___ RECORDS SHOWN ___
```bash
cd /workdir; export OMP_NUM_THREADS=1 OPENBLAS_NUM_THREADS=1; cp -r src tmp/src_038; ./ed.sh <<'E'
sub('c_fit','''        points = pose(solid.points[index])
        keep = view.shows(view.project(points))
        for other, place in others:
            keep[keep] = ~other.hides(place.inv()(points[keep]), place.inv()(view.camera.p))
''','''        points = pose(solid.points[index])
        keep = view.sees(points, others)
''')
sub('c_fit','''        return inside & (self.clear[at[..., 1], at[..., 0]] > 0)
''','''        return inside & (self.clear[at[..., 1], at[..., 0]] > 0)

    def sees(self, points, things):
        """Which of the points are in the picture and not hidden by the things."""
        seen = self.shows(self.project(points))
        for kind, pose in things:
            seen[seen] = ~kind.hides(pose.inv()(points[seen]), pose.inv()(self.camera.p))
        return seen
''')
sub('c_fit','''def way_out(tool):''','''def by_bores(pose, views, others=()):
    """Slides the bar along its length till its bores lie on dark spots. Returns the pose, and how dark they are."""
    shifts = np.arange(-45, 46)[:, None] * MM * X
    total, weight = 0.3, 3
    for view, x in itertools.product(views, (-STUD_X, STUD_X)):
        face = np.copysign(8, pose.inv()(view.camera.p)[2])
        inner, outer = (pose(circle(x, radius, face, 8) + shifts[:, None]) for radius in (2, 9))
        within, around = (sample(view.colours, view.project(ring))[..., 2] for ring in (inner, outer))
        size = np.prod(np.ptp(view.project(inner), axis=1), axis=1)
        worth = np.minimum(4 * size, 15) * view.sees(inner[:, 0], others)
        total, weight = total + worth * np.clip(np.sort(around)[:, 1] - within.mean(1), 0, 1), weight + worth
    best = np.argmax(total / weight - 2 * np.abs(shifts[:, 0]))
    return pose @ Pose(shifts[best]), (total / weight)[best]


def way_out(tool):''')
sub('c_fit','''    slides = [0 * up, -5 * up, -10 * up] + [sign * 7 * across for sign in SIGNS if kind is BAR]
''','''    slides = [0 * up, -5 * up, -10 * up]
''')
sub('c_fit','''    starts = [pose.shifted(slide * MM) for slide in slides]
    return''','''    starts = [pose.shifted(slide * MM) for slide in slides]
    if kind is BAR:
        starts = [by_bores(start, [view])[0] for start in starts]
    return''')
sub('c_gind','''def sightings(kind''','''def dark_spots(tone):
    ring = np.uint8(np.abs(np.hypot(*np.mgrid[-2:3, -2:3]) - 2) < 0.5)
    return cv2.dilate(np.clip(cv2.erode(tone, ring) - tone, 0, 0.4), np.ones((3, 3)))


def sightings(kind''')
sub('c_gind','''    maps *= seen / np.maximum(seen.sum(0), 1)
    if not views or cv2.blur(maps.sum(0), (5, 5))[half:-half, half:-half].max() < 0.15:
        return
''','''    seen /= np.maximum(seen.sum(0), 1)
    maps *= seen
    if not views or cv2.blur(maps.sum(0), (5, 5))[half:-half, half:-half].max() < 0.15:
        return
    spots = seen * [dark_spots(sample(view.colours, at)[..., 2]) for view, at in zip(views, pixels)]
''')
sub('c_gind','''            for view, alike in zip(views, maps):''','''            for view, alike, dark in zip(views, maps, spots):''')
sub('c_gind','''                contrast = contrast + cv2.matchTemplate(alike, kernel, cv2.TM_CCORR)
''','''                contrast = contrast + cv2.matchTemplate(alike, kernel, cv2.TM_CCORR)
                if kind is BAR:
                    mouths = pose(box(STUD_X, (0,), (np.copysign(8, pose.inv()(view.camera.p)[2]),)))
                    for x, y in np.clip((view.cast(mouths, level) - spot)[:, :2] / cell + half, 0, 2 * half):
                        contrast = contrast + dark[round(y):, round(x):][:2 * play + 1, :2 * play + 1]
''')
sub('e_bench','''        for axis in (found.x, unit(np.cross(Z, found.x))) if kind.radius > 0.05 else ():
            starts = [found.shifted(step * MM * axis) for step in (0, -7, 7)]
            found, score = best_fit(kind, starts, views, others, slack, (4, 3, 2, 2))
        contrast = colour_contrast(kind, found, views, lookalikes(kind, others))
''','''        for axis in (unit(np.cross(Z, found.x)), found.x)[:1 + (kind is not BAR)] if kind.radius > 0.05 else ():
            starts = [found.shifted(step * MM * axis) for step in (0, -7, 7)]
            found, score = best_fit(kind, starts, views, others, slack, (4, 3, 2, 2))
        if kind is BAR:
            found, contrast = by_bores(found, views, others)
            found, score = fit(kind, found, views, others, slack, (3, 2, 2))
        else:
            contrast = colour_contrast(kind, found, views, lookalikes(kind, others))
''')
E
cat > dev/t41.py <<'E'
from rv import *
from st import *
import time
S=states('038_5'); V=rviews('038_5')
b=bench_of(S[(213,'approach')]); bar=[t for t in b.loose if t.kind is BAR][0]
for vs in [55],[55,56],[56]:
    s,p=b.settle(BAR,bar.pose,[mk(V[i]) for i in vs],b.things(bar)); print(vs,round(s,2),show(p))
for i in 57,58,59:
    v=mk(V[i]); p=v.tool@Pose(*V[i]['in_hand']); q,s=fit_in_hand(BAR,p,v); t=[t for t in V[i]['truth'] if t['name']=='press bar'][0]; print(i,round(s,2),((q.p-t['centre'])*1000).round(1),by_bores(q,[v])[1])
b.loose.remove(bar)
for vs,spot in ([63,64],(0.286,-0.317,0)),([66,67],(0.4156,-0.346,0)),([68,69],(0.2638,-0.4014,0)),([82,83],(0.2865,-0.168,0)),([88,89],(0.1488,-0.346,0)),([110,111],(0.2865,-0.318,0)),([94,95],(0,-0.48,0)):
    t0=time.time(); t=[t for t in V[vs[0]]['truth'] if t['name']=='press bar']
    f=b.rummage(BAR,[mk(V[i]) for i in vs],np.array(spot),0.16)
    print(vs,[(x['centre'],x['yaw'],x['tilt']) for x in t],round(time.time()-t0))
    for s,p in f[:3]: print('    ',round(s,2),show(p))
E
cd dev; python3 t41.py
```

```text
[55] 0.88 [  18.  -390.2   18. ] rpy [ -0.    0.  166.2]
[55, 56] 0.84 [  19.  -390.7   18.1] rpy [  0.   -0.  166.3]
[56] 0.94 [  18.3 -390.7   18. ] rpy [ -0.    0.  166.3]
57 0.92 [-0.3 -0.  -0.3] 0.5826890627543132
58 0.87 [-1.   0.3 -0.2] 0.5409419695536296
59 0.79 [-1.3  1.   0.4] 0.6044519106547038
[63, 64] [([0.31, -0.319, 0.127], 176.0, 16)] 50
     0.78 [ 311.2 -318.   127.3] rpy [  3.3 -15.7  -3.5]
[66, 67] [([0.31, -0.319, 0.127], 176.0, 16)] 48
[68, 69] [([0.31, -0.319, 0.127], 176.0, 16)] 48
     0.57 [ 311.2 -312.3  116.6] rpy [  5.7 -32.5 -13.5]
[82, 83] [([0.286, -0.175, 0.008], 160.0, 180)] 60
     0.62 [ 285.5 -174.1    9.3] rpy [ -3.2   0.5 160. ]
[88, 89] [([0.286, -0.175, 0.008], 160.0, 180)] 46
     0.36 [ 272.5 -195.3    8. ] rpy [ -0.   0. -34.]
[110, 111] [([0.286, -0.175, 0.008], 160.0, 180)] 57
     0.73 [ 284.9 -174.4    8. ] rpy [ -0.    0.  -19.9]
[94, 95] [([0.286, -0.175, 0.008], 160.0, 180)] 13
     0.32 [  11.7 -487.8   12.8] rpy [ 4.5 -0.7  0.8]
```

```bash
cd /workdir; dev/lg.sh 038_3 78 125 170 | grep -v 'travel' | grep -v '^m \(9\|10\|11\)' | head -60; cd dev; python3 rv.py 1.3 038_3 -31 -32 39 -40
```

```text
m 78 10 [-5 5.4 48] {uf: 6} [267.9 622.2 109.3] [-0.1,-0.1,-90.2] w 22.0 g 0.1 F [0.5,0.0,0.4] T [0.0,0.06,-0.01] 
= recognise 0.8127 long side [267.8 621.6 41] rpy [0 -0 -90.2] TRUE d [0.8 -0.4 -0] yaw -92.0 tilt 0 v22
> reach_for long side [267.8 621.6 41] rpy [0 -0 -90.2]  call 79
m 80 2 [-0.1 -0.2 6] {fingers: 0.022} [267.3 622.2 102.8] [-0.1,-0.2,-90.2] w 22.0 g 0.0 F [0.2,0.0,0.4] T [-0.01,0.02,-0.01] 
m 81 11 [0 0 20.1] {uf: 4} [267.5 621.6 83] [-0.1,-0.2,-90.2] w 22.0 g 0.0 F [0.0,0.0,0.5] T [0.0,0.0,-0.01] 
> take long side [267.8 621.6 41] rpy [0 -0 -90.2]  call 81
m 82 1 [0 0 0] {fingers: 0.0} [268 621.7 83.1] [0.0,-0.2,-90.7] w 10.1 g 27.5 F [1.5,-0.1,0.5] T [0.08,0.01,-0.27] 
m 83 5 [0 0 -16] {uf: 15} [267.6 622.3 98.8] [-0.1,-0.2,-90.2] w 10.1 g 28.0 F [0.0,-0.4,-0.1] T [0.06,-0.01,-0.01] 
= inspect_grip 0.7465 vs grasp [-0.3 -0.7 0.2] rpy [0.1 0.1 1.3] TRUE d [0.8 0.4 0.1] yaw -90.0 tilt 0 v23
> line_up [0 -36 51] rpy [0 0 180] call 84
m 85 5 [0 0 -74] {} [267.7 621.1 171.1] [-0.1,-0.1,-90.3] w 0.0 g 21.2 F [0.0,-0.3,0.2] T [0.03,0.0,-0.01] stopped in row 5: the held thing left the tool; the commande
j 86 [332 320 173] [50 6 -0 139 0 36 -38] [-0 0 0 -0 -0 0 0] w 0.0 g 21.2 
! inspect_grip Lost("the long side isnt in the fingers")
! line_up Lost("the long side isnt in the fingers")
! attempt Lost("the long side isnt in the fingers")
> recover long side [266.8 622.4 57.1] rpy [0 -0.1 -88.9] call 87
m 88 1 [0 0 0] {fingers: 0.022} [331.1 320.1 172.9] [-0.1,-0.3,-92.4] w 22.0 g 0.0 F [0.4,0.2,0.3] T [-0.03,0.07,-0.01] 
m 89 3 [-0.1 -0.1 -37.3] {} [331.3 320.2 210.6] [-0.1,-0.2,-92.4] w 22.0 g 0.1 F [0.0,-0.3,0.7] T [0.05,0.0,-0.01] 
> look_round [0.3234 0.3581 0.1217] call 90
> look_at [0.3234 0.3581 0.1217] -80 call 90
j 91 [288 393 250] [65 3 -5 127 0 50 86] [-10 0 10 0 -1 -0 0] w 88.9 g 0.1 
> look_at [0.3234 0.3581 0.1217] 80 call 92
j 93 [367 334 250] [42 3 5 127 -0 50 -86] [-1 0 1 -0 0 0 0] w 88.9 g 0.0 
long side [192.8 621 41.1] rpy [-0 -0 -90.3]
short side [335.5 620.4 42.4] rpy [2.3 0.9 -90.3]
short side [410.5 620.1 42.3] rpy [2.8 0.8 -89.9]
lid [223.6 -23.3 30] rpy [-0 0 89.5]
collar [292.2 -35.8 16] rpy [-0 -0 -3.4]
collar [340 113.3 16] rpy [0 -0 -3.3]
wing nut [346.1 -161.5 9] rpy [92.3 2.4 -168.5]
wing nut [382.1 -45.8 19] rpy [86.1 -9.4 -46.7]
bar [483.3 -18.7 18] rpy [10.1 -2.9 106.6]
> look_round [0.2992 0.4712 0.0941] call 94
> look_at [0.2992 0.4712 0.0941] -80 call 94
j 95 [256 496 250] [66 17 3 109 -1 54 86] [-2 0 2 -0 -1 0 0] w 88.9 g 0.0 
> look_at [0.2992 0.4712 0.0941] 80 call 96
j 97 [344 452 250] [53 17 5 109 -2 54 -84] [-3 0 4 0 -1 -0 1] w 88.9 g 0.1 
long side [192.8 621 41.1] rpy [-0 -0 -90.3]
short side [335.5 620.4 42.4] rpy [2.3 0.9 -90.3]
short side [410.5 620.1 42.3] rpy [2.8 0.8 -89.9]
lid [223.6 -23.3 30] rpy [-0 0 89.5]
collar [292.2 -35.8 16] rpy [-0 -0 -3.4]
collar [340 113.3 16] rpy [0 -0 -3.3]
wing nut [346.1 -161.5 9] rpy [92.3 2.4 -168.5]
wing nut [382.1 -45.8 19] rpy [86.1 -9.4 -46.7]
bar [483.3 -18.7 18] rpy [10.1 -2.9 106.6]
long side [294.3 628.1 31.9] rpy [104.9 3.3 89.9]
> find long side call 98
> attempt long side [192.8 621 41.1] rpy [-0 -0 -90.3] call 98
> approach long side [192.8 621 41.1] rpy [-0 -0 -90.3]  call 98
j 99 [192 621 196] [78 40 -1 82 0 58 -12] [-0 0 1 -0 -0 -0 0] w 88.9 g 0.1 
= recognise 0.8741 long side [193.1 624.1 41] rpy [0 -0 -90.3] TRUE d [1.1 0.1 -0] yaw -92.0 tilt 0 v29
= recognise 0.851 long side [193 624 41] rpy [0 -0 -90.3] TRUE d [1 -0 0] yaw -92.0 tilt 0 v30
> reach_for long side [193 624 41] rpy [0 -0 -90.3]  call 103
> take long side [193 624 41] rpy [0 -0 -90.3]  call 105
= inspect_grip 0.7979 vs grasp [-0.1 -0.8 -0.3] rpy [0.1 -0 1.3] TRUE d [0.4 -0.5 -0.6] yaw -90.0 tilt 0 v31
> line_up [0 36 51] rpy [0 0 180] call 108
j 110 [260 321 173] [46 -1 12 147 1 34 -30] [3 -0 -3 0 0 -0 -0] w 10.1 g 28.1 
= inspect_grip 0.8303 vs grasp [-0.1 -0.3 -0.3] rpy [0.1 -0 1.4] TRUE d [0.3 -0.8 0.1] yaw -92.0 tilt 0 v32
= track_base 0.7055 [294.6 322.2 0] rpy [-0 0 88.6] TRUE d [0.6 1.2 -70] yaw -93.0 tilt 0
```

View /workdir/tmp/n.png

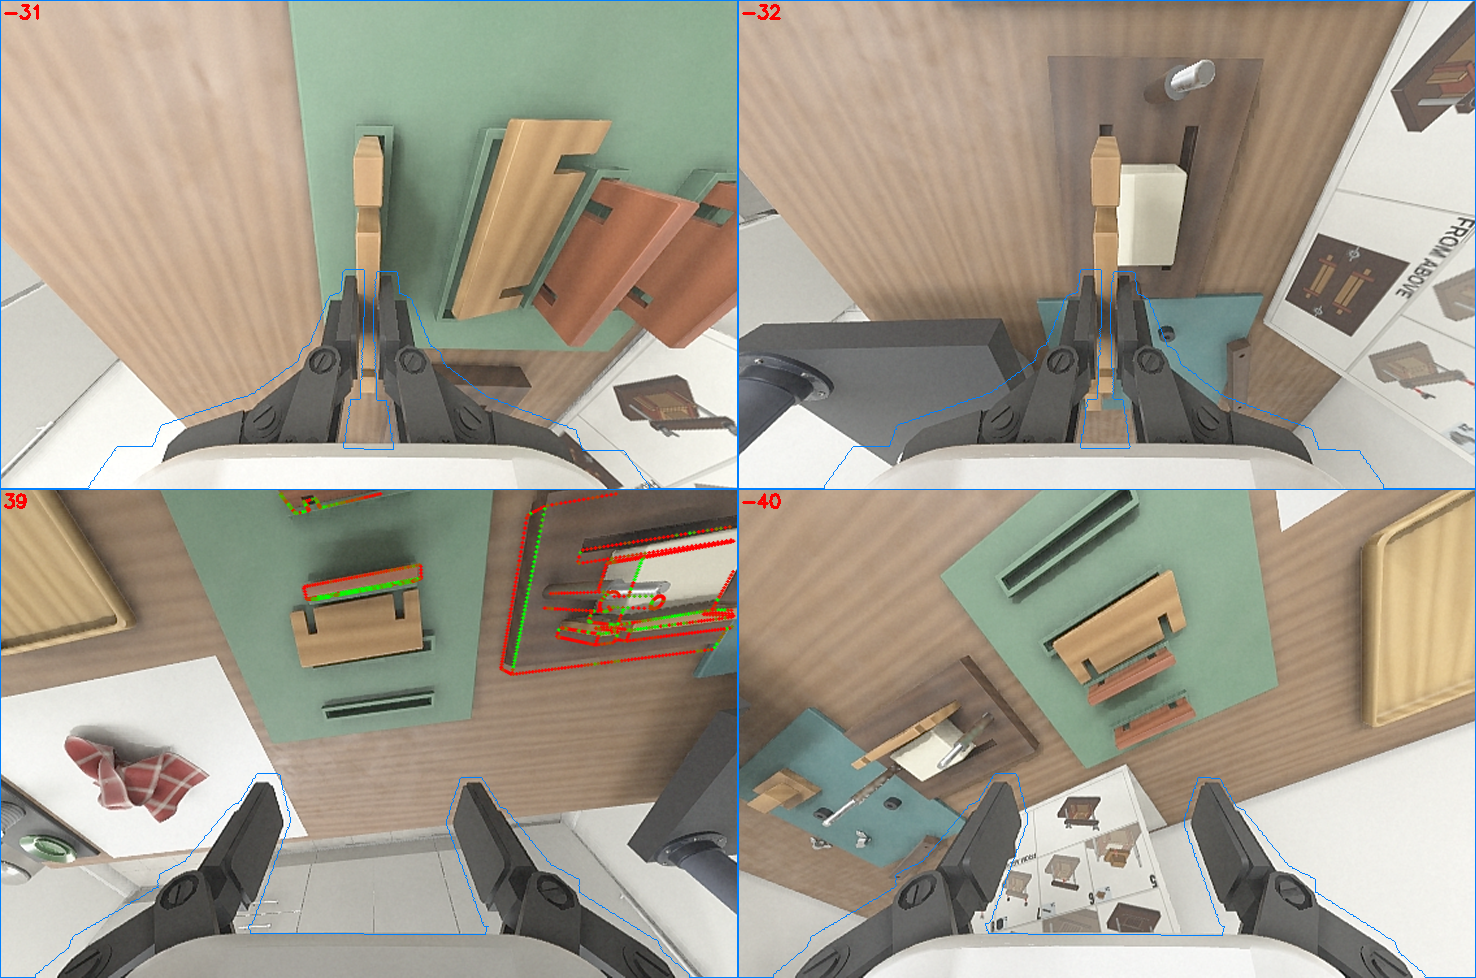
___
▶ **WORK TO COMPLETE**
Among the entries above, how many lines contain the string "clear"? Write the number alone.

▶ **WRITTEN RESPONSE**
2